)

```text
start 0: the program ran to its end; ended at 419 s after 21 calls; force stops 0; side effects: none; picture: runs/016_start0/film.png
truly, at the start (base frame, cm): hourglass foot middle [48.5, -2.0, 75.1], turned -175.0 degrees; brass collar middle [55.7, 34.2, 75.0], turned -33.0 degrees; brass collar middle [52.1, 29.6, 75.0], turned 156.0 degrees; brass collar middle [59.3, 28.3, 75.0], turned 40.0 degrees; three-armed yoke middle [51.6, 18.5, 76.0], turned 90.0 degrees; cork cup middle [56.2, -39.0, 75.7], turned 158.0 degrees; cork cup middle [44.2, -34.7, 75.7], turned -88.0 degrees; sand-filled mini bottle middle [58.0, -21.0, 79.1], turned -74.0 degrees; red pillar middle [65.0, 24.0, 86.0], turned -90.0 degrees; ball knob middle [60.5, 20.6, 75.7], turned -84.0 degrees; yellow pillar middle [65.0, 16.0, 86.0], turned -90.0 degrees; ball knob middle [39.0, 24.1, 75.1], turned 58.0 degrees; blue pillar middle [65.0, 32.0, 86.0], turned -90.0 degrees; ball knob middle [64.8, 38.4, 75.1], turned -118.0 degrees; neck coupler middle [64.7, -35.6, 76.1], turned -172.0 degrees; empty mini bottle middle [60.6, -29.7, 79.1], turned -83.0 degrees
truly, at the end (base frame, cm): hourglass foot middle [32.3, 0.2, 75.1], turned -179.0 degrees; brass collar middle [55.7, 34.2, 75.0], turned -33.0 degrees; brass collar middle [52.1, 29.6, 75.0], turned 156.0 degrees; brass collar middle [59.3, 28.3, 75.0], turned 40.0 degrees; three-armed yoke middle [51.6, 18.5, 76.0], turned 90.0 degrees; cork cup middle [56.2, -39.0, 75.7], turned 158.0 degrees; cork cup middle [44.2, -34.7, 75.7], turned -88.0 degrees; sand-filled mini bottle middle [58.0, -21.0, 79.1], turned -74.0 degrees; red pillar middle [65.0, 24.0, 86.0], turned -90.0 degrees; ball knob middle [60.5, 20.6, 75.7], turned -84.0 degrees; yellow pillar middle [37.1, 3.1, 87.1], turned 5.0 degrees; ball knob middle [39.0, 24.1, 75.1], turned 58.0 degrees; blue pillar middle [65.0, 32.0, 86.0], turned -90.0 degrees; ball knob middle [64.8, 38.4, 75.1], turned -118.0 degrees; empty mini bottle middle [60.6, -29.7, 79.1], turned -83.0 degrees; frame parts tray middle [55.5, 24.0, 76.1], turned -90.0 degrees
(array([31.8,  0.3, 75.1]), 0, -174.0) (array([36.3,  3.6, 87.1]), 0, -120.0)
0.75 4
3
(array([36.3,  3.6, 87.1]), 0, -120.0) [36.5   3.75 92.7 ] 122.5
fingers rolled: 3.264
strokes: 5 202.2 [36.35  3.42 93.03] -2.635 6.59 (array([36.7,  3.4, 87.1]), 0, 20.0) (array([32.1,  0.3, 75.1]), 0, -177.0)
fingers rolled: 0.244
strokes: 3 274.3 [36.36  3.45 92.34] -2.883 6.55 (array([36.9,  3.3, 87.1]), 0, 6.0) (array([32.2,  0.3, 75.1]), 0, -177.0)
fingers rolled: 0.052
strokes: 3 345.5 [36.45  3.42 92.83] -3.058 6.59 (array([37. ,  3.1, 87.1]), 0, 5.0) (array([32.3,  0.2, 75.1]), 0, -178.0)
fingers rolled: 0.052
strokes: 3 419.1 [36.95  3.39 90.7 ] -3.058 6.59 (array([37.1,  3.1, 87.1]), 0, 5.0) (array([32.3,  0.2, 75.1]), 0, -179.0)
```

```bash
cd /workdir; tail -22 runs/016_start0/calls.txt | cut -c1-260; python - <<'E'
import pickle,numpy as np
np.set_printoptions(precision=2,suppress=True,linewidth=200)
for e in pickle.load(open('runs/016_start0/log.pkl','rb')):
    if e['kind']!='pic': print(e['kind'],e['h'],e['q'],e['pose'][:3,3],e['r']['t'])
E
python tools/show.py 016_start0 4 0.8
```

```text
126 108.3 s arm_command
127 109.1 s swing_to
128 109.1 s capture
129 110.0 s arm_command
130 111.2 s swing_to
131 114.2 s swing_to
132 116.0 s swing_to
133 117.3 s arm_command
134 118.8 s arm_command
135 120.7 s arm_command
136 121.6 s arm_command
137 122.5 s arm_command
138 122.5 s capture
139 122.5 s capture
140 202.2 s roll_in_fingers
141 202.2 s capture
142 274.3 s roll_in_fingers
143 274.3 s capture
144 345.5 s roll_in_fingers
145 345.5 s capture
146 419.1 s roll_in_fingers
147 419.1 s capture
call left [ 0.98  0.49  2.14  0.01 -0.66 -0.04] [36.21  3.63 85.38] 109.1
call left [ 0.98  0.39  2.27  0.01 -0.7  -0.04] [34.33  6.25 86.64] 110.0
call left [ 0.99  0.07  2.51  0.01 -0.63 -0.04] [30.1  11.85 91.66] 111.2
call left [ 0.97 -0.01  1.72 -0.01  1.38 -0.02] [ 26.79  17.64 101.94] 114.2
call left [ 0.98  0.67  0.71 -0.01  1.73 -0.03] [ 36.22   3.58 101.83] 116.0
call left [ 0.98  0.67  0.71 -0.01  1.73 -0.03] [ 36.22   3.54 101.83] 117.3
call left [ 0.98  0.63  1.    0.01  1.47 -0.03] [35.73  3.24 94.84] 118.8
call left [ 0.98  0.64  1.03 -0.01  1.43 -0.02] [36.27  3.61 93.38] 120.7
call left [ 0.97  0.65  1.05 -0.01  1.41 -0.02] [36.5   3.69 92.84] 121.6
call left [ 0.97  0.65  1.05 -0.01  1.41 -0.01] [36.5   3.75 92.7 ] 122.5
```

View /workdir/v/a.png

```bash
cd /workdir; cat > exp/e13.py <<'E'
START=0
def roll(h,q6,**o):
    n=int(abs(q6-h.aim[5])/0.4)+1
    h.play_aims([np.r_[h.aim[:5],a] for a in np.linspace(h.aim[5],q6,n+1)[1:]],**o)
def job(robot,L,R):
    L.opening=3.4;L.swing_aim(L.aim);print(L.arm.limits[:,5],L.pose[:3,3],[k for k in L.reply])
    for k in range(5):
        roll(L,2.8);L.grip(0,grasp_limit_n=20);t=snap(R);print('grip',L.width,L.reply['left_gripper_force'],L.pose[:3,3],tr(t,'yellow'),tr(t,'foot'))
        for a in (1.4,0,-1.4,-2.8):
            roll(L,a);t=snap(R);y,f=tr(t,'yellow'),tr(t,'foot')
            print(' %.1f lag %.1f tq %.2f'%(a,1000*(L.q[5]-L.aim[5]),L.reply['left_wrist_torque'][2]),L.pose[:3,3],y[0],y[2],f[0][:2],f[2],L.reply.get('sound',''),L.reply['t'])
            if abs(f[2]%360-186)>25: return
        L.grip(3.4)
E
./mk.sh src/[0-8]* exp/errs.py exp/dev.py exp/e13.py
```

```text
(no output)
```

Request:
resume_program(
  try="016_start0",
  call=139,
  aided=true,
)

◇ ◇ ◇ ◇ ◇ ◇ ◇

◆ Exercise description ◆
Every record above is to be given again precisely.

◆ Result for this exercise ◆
)

```text
start 0: the program ran to its end; ended at 419 s after 21 calls; force stops 0; side effects: none; picture: runs/016_start0/film.png
truly, at the start (base frame, cm): hourglass foot middle [48.5, -2.0, 75.1], turned -175.0 degrees; brass collar middle [55.7, 34.2, 75.0], turned -33.0 degrees; brass collar middle [52.1, 29.6, 75.0], turned 156.0 degrees; brass collar middle [59.3, 28.3, 75.0], turned 40.0 degrees; three-armed yoke middle [51.6, 18.5, 76.0], turned 90.0 degrees; cork cup middle [56.2, -39.0, 75.7], turned 158.0 degrees; cork cup middle [44.2, -34.7, 75.7], turned -88.0 degrees; sand-filled mini bottle middle [58.0, -21.0, 79.1], turned -74.0 degrees; red pillar middle [65.0, 24.0, 86.0], turned -90.0 degrees; ball knob middle [60.5, 20.6, 75.7], turned -84.0 degrees; yellow pillar middle [65.0, 16.0, 86.0], turned -90.0 degrees; ball knob middle [39.0, 24.1, 75.1], turned 58.0 degrees; blue pillar middle [65.0, 32.0, 86.0], turned -90.0 degrees; ball knob middle [64.8, 38.4, 75.1], turned -118.0 degrees; neck coupler middle [64.7, -35.6, 76.1], turned -172.0 degrees; empty mini bottle middle [60.6, -29.7, 79.1], turned -83.0 degrees
truly, at the end (base frame, cm): hourglass foot middle [32.3, 0.2, 75.1], turned -179.0 degrees; brass collar middle [55.7, 34.2, 75.0], turned -33.0 degrees; brass collar middle [52.1, 29.6, 75.0], turned 156.0 degrees; brass collar middle [59.3, 28.3, 75.0], turned 40.0 degrees; three-armed yoke middle [51.6, 18.5, 76.0], turned 90.0 degrees; cork cup middle [56.2, -39.0, 75.7], turned 158.0 degrees; cork cup middle [44.2, -34.7, 75.7], turned -88.0 degrees; sand-filled mini bottle middle [58.0, -21.0, 79.1], turned -74.0 degrees; red pillar middle [65.0, 24.0, 86.0], turned -90.0 degrees; ball knob middle [60.5, 20.6, 75.7], turned -84.0 degrees; yellow pillar middle [37.1, 3.1, 87.1], turned 5.0 degrees; ball knob middle [39.0, 24.1, 75.1], turned 58.0 degrees; blue pillar middle [65.0, 32.0, 86.0], turned -90.0 degrees; ball knob middle [64.8, 38.4, 75.1], turned -118.0 degrees; empty mini bottle middle [60.6, -29.7, 79.1], turned -83.0 degrees; frame parts tray middle [55.5, 24.0, 76.1], turned -90.0 degrees
(array([31.8,  0.3, 75.1]), 0, -174.0) (array([36.3,  3.6, 87.1]), 0, -120.0)
0.75 4
3
(array([36.3,  3.6, 87.1]), 0, -120.0) [36.5   3.75 92.7 ] 122.5
fingers rolled: 3.264
strokes: 5 202.2 [36.35  3.42 93.03] -2.635 6.59 (array([36.7,  3.4, 87.1]), 0, 20.0) (array([32.1,  0.3, 75.1]), 0, -177.0)
fingers rolled: 0.244
strokes: 3 274.3 [36.36  3.45 92.34] -2.883 6.55 (array([36.9,  3.3, 87.1]), 0, 6.0) (array([32.2,  0.3, 75.1]), 0, -177.0)
fingers rolled: 0.052
strokes: 3 345.5 [36.45  3.42 92.83] -3.058 6.59 (array([37. ,  3.1, 87.1]), 0, 5.0) (array([32.3,  0.2, 75.1]), 0, -178.0)
fingers rolled: 0.052
strokes: 3 419.1 [36.95  3.39 90.7 ] -3.058 6.59 (array([37.1,  3.1, 87.1]), 0, 5.0) (array([32.3,  0.2, 75.1]), 0, -179.0)
```

```bash
cd /workdir; tail -22 runs/016_start0/calls.txt | cut -c1-260; python - <<'E'
import pickle,numpy as np
np.set_printoptions(precision=2,suppress=True,linewidth=200)
for e in pickle.load(open('runs/016_start0/log.pkl','rb')):
    if e['kind']!='pic': print(e['kind'],e['h'],e['q'],e['pose'][:3,3],e['r']['t'])
E
python tools/show.py 016_start0 4 0.8
```

```text
126 108.3 s arm_command
127 109.1 s swing_to
128 109.1 s capture
129 110.0 s arm_command
130 111.2 s swing_to
131 114.2 s swing_to
132 116.0 s swing_to
133 117.3 s arm_command
134 118.8 s arm_command
135 120.7 s arm_command
136 121.6 s arm_command
137 122.5 s arm_command
138 122.5 s capture
139 122.5 s capture
140 202.2 s roll_in_fingers
141 202.2 s capture
142 274.3 s roll_in_fingers
143 274.3 s capture
144 345.5 s roll_in_fingers
145 345.5 s capture
146 419.1 s roll_in_fingers
147 419.1 s capture
call left [ 0.98  0.49  2.14  0.01 -0.66 -0.04] [36.21  3.63 85.38] 109.1
call left [ 0.98  0.39  2.27  0.01 -0.7  -0.04] [34.33  6.25 86.64] 110.0
call left [ 0.99  0.07  2.51  0.01 -0.63 -0.04] [30.1  11.85 91.66] 111.2
call left [ 0.97 -0.01  1.72 -0.01  1.38 -0.02] [ 26.79  17.64 101.94] 114.2
call left [ 0.98  0.67  0.71 -0.01  1.73 -0.03] [ 36.22   3.58 101.83] 116.0
call left [ 0.98  0.67  0.71 -0.01  1.73 -0.03] [ 36.22   3.54 101.83] 117.3
call left [ 0.98  0.63  1.    0.01  1.47 -0.03] [35.73  3.24 94.84] 118.8
call left [ 0.98  0.64  1.03 -0.01  1.43 -0.02] [36.27  3.61 93.38] 120.7
call left [ 0.97  0.65  1.05 -0.01  1.41 -0.02] [36.5   3.69 92.84] 121.6
call left [ 0.97  0.65  1.05 -0.01  1.41 -0.01] [36.5   3.75 92.7 ] 122.5
```

View /workdir/v/a.png

```bash
cd /workdir; cat > exp/e13.py <<'E'
START=0
def roll(h,q6,**o):
    n=int(abs(q6-h.aim[5])/0.4)+1
    h.play_aims([np.r_[h.aim[:5],a] for a in np.linspace(h.aim[5],q6,n+1)[1:]],**o)
def job(robot,L,R):
    L.opening=3.4;L.swing_aim(L.aim);print(L.arm.limits[:,5],L.pose[:3,3],[k for k in L.reply])
    for k in range(5):
        roll(L,2.8);L.grip(0,grasp_limit_n=20);t=snap(R);print('grip',L.width,L.reply['left_gripper_force'],L.pose[:3,3],tr(t,'yellow'),tr(t,'foot'))
        for a in (1.4,0,-1.4,-2.8):
            roll(L,a);t=snap(R);y,f=tr(t,'yellow'),tr(t,'foot')
            print(' %.1f lag %.1f tq %.2f'%(a,1000*(L.q[5]-L.aim[5]),L.reply['left_wrist_torque'][2]),L.pose[:3,3],y[0],y[2],f[0][:2],f[2],L.reply.get('sound',''),L.reply['t'])
            if abs(f[2]%360-186)>25: return
        L.grip(3.4)
E
./mk.sh src/[0-8]* exp/errs.py exp/dev.py exp/e13.py
```

```text
(no output)
```

Request:
resume_program(
  try="016_start0",
  call=139,
  aided=true,
)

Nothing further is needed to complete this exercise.